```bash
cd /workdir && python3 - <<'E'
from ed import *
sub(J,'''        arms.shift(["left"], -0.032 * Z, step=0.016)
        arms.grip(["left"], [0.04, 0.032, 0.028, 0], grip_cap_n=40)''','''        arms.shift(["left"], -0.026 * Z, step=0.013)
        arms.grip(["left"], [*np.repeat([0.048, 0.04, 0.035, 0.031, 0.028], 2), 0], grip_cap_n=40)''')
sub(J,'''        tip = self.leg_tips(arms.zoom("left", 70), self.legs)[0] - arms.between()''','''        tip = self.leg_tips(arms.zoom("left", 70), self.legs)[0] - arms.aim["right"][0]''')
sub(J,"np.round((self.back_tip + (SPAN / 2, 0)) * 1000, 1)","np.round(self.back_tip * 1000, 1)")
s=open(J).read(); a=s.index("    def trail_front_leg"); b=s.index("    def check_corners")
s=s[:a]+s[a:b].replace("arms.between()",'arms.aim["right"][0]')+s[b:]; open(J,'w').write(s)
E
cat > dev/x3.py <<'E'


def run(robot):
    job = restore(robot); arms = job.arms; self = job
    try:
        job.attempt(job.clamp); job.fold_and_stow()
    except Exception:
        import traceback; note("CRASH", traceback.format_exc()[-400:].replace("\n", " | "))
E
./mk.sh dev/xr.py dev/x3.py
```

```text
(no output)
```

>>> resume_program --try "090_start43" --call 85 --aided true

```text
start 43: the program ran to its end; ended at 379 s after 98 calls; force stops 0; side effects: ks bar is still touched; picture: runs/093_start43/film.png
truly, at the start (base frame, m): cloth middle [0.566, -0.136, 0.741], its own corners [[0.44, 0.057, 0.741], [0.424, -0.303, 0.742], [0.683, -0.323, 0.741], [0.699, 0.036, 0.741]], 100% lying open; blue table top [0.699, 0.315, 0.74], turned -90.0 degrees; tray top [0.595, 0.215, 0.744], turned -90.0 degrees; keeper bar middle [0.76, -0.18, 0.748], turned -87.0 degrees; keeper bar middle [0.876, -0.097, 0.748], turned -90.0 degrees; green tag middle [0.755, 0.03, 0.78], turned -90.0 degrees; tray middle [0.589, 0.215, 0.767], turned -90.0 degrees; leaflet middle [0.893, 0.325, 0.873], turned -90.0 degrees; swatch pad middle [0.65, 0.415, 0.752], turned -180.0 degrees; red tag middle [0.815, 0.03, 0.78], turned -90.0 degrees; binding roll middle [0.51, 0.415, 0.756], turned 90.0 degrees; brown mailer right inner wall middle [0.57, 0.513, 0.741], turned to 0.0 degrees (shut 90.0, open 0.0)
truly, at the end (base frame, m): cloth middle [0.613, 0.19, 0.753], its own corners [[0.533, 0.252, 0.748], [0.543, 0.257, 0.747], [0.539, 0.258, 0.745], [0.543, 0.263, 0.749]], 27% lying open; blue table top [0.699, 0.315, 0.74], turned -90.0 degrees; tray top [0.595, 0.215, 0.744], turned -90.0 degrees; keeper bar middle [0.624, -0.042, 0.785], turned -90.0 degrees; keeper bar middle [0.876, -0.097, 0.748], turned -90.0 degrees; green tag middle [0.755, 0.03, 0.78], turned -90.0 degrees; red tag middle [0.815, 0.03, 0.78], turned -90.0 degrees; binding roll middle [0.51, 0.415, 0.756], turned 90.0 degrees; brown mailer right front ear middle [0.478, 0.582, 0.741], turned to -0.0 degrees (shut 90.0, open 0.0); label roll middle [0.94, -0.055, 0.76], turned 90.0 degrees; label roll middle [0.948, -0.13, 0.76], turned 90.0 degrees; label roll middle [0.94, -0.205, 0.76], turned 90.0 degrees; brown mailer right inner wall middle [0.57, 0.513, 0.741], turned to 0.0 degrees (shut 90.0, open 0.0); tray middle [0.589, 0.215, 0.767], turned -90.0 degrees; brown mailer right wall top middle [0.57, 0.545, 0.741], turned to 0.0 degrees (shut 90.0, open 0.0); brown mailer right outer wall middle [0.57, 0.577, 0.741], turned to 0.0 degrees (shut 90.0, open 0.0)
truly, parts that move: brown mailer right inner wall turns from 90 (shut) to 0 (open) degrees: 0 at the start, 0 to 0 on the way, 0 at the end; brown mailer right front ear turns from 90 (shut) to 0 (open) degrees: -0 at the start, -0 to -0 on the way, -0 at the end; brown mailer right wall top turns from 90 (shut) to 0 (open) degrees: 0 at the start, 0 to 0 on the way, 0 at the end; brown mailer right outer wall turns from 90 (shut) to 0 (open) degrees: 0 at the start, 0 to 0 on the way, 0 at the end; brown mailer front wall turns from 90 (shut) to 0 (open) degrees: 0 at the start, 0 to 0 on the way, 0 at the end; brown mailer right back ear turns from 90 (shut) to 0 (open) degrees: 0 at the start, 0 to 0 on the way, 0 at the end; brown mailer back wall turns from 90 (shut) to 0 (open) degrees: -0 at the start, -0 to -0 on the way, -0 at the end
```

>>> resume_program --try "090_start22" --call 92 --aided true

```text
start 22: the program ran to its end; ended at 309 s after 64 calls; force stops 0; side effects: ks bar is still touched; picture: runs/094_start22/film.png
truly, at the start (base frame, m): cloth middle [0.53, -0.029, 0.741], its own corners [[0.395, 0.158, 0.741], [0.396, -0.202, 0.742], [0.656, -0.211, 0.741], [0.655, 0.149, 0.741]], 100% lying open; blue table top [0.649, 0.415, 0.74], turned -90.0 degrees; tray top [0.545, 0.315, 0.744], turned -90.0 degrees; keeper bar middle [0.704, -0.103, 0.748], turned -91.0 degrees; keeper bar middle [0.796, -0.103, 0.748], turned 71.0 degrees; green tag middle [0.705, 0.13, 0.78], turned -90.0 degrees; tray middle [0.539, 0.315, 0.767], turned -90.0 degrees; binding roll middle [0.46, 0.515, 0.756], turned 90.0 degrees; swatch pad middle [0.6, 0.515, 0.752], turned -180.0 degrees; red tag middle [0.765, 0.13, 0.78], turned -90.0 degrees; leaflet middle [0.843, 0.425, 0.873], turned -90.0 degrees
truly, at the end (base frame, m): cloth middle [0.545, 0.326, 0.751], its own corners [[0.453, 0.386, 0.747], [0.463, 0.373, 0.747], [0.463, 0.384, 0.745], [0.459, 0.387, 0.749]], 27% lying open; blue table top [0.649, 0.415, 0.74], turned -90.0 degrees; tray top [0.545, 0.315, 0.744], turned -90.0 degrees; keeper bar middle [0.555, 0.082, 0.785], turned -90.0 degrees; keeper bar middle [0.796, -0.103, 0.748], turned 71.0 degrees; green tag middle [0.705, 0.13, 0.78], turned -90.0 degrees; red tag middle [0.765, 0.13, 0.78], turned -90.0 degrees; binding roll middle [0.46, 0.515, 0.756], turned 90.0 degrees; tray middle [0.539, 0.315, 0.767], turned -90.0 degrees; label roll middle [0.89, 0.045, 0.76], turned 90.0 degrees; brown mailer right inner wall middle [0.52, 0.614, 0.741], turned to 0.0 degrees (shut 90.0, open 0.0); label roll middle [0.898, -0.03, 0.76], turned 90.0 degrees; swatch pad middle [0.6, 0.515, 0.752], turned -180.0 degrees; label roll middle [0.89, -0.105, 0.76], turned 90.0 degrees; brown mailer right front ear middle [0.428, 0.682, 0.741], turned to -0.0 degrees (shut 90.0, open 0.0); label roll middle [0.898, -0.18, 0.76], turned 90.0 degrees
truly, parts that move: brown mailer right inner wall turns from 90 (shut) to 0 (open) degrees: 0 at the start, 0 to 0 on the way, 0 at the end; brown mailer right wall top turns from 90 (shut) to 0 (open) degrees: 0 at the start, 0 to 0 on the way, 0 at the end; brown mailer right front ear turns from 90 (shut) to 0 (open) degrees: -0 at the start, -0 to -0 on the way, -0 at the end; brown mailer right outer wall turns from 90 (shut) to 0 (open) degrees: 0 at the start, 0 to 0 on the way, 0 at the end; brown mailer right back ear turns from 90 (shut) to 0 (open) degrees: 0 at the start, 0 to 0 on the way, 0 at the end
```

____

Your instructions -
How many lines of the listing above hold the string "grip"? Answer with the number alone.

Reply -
2